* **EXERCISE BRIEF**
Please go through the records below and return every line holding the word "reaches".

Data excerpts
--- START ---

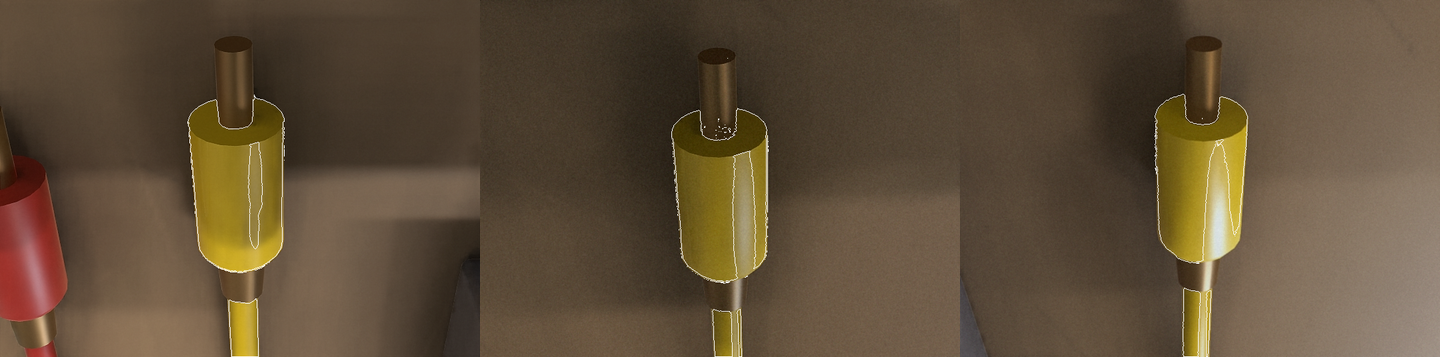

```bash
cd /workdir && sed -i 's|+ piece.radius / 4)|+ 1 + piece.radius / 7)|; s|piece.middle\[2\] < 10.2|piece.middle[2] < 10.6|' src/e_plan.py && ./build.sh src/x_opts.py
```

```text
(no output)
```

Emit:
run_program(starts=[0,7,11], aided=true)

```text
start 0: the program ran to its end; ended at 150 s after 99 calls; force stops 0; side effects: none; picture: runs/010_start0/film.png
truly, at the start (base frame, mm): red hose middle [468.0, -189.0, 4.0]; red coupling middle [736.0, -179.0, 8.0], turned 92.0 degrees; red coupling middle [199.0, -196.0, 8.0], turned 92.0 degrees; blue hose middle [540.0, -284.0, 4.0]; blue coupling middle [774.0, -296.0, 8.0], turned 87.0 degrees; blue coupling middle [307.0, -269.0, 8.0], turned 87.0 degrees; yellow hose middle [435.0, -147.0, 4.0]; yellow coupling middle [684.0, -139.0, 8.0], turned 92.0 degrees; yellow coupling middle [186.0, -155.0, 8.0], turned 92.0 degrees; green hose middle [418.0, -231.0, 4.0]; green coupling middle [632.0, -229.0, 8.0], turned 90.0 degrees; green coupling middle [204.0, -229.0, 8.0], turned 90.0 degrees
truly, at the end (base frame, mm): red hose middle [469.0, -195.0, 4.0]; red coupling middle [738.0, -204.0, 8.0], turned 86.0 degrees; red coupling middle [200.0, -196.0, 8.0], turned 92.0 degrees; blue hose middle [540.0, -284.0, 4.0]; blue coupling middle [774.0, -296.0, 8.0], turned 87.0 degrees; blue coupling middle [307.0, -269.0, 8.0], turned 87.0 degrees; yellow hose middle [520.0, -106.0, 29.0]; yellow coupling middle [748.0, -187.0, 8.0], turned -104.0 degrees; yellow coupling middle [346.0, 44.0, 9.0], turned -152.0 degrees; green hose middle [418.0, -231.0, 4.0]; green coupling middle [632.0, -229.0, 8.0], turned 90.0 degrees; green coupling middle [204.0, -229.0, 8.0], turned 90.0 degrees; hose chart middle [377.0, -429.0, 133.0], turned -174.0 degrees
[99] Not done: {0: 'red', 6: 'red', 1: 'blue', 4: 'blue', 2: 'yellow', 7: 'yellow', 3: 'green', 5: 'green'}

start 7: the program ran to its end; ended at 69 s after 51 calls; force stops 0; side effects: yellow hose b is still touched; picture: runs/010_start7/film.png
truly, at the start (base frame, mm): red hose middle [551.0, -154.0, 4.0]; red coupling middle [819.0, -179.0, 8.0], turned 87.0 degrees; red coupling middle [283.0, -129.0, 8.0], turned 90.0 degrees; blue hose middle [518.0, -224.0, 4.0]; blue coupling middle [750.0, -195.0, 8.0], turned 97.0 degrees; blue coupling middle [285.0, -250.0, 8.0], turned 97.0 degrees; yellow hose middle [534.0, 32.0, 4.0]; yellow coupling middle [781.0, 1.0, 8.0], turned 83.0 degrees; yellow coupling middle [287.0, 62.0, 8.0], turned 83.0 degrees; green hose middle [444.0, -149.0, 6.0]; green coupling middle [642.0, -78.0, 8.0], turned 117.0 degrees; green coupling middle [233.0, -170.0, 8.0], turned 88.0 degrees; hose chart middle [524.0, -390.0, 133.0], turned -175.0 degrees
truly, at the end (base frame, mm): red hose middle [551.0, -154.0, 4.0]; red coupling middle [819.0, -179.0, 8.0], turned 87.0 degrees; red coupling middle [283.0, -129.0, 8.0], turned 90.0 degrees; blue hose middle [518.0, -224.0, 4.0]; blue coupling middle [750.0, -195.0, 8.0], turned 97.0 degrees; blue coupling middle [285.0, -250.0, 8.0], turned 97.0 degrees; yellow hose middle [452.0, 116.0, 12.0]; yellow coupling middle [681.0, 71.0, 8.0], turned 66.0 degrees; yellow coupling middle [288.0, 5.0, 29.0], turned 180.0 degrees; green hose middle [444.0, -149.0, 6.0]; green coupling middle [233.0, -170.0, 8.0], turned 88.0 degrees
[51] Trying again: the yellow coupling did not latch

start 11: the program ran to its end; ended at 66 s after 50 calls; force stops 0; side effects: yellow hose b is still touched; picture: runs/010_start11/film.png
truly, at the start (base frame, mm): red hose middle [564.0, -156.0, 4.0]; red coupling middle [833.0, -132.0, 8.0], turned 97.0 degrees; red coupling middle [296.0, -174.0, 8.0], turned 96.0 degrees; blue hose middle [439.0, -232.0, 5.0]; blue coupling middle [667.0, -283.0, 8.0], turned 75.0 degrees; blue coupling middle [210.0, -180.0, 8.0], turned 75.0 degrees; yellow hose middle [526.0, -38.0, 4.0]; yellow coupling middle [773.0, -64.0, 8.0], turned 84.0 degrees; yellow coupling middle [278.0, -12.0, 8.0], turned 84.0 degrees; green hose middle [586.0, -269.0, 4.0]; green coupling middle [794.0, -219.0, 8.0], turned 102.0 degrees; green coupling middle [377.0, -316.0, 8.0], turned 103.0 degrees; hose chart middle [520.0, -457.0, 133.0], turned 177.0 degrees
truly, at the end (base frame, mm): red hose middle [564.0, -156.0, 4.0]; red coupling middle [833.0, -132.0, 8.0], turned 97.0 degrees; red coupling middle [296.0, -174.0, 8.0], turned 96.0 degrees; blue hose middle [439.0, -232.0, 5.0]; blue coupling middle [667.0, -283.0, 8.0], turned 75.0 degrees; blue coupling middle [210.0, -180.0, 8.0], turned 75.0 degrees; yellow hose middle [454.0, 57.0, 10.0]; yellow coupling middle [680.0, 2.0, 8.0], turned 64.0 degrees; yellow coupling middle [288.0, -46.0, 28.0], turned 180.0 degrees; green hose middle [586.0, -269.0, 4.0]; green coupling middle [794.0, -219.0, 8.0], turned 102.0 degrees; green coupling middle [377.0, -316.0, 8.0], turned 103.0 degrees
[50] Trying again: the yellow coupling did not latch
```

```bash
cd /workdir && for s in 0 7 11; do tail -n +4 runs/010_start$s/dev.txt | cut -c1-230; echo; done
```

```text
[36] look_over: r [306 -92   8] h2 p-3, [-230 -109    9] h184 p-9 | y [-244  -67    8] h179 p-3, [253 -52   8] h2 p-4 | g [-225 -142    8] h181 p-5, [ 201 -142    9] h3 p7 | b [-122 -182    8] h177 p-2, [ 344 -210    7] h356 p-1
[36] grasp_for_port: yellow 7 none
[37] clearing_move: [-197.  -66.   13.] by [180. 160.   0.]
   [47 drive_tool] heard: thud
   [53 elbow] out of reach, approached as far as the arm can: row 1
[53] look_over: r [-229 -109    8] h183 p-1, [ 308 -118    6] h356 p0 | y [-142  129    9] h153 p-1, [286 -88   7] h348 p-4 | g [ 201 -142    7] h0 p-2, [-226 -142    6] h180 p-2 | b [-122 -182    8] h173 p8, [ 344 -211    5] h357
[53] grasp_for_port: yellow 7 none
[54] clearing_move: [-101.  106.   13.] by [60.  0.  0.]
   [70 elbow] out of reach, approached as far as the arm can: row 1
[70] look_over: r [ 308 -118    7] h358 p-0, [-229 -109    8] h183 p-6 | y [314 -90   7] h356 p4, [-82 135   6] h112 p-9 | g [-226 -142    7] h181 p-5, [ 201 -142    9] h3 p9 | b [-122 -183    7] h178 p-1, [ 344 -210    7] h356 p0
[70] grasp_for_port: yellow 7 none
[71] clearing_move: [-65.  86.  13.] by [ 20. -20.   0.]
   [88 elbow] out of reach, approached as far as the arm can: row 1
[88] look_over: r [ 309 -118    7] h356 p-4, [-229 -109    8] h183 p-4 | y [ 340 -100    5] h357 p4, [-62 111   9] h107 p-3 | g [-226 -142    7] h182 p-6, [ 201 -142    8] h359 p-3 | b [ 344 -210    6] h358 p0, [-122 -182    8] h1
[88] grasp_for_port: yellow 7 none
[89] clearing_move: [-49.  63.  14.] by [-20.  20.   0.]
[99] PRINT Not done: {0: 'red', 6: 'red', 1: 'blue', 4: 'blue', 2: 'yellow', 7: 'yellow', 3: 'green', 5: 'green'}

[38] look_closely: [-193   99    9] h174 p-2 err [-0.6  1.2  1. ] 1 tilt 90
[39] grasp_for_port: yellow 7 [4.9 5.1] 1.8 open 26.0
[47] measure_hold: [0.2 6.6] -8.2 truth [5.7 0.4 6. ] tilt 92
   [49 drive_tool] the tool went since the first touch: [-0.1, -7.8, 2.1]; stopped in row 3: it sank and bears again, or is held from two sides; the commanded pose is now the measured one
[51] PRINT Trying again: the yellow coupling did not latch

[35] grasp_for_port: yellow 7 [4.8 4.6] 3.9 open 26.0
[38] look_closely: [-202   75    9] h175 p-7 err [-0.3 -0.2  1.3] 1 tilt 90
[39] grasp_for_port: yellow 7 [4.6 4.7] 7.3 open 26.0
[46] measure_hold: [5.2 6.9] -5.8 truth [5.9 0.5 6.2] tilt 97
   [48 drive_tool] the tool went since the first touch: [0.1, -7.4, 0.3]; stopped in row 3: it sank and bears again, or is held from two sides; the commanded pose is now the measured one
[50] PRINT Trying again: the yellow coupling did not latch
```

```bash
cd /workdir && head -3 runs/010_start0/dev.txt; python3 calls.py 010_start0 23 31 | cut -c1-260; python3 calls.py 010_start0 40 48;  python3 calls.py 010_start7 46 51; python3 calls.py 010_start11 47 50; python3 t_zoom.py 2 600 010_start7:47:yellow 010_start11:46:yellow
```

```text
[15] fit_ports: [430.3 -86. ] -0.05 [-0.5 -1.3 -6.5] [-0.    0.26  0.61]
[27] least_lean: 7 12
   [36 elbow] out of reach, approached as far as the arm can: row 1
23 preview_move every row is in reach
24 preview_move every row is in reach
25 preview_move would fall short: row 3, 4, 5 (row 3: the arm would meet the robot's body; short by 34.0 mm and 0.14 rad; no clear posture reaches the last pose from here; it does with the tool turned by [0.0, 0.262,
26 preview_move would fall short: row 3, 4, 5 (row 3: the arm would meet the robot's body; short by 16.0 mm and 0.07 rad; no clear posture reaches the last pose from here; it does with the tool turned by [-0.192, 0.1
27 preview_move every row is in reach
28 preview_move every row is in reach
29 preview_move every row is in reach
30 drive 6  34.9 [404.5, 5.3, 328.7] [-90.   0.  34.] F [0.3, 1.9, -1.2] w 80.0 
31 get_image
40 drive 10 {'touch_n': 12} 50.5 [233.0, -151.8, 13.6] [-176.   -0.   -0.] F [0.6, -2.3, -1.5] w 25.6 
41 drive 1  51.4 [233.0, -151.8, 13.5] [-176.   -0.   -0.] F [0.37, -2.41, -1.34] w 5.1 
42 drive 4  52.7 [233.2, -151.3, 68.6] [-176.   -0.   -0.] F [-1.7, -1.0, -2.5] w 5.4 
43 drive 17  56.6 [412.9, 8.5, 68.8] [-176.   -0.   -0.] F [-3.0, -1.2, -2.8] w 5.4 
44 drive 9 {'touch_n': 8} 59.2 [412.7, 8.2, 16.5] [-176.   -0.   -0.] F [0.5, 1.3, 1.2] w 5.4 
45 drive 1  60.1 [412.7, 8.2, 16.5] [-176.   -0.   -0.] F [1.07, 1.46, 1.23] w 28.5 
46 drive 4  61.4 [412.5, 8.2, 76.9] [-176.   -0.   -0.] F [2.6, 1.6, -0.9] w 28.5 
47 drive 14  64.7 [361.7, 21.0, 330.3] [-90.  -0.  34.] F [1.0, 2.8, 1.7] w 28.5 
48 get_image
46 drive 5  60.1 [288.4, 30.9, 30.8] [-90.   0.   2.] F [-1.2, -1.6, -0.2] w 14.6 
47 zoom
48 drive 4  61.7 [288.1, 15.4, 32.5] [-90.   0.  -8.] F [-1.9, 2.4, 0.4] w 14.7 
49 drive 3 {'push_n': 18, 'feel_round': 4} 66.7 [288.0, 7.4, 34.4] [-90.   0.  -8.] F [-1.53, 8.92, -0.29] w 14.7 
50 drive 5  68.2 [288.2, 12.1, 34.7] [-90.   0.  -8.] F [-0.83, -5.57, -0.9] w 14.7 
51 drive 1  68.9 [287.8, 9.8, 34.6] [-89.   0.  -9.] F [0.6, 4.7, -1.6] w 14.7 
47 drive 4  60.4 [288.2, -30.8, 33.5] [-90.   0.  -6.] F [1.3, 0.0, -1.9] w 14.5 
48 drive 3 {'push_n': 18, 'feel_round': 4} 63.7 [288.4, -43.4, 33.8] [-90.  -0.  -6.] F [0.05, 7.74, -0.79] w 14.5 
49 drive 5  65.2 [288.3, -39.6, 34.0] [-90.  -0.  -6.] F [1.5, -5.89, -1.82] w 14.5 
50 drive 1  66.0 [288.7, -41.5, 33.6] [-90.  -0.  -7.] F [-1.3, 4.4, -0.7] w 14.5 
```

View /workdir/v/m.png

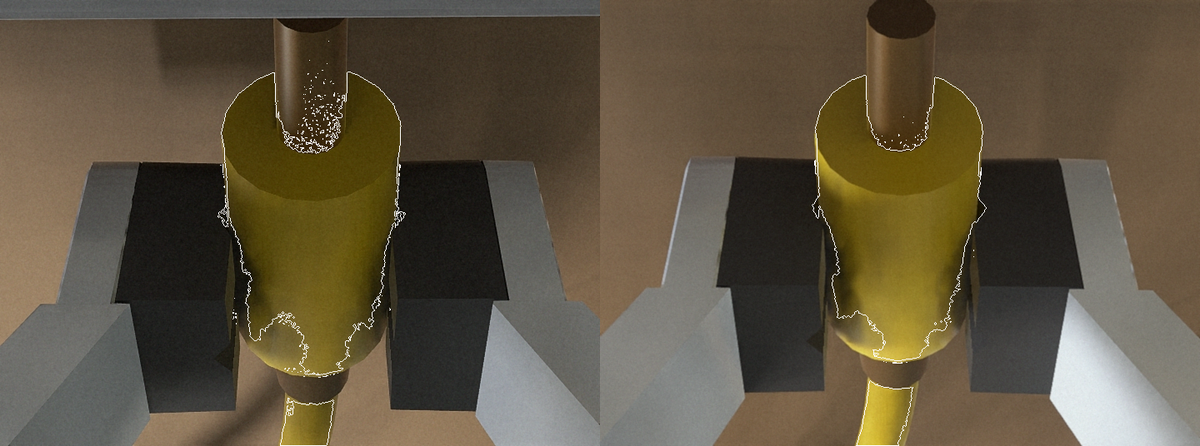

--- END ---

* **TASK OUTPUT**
25 preview_move would fall short: row 3, 4, 5 (row 3: the arm would meet the robot's body; short by 34.0 mm and 0.14 rad; no clear posture reaches the last pose from here; it does with the tool turned by [0.0, 0.262,
26 preview_move would fall short: row 3, 4, 5 (row 3: the arm would meet the robot's body; short by 16.0 mm and 0.07 rad; no clear posture reaches the last pose from here; it does with the tool turned by [-0.192, 0.1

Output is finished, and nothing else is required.